- Texte visé : Projet de loi cadre, adopté par le Sénat, après engagement de la procédure accélérée, relatif au développement des transports, n° 2740
- Stade de lecture : 1ère lecture (2ème assemblée saisie)
- Examiné par : Commission du développement durable et de l'aménagement du territoire
À l’alinéa 3, supprimer les mots :
« au développement, ».
Cet amendement du groupe Socialistes et apparentés vise affirmer la priorité donnée à la modernisation et de la régénération des infrastructures, notamment ferroviaires.
Aujourd’hui, un retard conséquent a été accumulé dans la modernisation du réseau. Le diagnostic, rappelé lors de la conférence Ambition France Transports, est clair et partagé, et les conséquences sur les voyageurs ne sont plus à démontrer. Enrayer le vieillissement et le risque d’obsolescence du réseau ferroviaire national structurant nécessitera d’importants efforts d’investissement en matière de régénération et de modernisation du réseau.
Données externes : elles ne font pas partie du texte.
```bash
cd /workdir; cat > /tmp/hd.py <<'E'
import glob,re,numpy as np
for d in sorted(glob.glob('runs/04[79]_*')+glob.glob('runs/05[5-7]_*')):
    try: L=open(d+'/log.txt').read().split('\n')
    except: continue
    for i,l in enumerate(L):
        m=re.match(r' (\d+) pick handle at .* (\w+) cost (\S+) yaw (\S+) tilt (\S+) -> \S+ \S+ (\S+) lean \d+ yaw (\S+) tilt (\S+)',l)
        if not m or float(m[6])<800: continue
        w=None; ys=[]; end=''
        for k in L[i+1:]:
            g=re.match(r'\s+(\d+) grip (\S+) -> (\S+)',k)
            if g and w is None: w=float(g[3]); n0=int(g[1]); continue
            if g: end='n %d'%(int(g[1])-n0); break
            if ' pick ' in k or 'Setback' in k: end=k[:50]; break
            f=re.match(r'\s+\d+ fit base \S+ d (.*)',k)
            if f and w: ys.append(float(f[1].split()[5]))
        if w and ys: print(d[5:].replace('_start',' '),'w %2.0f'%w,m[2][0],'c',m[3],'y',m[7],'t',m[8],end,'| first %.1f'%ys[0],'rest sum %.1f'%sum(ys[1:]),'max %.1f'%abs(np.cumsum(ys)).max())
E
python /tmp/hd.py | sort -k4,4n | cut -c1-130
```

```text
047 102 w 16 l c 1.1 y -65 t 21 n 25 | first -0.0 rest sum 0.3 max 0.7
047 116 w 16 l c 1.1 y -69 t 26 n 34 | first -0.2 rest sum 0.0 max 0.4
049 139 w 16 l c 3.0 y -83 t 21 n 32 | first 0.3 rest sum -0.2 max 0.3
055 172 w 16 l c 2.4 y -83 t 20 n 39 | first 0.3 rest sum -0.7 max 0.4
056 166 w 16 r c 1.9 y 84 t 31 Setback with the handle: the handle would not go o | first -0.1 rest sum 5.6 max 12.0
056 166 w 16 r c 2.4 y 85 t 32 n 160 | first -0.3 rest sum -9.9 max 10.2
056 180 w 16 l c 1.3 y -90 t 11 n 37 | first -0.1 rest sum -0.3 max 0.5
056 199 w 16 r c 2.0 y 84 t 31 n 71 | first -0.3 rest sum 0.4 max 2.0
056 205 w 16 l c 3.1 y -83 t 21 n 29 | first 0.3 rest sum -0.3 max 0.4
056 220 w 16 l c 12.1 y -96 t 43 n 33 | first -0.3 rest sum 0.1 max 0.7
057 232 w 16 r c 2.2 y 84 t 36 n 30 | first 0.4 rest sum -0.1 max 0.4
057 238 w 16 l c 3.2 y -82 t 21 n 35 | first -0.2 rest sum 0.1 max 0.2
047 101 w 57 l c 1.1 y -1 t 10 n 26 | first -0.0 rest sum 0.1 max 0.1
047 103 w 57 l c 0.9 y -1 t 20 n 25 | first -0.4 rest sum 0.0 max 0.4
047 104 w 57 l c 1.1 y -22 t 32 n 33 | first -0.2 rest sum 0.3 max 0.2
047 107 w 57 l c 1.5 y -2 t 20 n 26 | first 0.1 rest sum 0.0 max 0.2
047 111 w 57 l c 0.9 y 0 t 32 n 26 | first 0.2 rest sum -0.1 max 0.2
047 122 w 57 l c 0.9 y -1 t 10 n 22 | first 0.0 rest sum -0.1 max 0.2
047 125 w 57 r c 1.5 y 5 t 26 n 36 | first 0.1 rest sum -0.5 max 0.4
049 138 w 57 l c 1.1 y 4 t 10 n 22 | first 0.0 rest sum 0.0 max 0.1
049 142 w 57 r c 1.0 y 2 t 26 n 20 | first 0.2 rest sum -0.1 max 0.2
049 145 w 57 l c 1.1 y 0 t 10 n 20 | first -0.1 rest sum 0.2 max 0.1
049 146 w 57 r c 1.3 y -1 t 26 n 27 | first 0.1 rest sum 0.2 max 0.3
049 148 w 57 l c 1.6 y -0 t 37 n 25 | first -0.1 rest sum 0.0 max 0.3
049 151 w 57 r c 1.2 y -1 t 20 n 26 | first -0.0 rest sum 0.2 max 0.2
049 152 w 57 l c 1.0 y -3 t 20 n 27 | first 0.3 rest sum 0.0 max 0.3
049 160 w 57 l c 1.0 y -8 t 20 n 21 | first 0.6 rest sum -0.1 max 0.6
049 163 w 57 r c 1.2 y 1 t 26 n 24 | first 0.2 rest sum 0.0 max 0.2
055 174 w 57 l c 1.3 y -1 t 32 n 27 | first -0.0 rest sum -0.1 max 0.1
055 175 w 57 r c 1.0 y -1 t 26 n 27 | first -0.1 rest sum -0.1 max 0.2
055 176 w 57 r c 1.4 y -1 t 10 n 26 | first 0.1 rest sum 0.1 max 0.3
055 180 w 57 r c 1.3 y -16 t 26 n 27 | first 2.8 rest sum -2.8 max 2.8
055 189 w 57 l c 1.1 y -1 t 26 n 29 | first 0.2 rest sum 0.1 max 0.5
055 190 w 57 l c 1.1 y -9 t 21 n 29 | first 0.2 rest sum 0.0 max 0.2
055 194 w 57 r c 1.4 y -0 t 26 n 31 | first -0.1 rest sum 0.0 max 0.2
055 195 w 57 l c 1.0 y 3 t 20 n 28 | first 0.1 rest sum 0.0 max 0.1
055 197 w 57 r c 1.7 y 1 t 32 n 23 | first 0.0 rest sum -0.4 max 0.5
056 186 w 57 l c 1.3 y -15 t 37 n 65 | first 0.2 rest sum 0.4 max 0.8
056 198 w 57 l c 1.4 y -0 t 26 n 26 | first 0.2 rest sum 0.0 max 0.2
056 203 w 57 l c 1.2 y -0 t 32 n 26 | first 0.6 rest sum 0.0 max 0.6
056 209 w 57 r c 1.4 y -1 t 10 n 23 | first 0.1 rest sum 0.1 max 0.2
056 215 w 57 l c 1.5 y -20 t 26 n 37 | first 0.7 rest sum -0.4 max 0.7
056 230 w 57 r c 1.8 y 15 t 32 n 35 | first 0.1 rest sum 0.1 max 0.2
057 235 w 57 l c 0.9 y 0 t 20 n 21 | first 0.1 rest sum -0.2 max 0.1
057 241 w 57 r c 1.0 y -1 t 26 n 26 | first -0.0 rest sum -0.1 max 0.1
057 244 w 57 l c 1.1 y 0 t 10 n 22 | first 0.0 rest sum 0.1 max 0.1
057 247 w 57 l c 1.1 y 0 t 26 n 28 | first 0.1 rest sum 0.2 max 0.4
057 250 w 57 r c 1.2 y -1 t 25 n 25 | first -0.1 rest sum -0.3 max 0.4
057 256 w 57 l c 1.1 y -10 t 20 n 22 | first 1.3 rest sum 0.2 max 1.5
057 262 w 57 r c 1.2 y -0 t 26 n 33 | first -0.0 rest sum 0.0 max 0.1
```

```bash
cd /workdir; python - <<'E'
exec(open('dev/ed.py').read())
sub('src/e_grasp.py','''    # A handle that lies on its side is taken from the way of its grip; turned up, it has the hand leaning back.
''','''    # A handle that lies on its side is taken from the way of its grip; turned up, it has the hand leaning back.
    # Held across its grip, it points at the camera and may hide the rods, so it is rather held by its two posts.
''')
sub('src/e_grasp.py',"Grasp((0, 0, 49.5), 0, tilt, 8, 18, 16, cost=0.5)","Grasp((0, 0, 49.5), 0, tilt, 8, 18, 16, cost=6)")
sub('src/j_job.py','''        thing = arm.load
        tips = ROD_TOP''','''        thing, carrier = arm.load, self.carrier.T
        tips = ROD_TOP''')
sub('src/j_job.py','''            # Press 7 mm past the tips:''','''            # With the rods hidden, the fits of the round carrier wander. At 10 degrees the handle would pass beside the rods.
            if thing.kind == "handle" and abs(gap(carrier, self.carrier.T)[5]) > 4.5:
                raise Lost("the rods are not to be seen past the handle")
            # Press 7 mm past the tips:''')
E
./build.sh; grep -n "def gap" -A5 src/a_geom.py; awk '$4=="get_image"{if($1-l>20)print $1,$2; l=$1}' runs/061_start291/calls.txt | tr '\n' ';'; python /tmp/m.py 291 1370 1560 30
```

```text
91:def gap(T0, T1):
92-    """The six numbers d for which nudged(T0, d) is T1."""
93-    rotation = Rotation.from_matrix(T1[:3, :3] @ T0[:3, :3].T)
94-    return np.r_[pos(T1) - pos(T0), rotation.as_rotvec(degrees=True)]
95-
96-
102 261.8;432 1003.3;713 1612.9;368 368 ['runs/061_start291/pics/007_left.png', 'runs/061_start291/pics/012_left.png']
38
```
Il y a urgence à agir. Selon SNCF Réseau : « le réseau ferroviaire a atteint un point où le report des investissements risque de le fragiliser de manière irréversible. Plus les opérations de régénération sont retardées, plus le réseau se dégrade, plus les travaux de remise à niveau se complexifient et plus les coûts augmentent ».
Concrètement, le gestionnaire de réseau anticipe que dès 2028, près de 4 000 km de lignes seraient concernées par l’effondrement irréversible de la qualité de service avec des conséquences sur plus de 2 000 trains par jour.
Il est donc proposé de prioriser la modernisation et la régénération des infrastructures.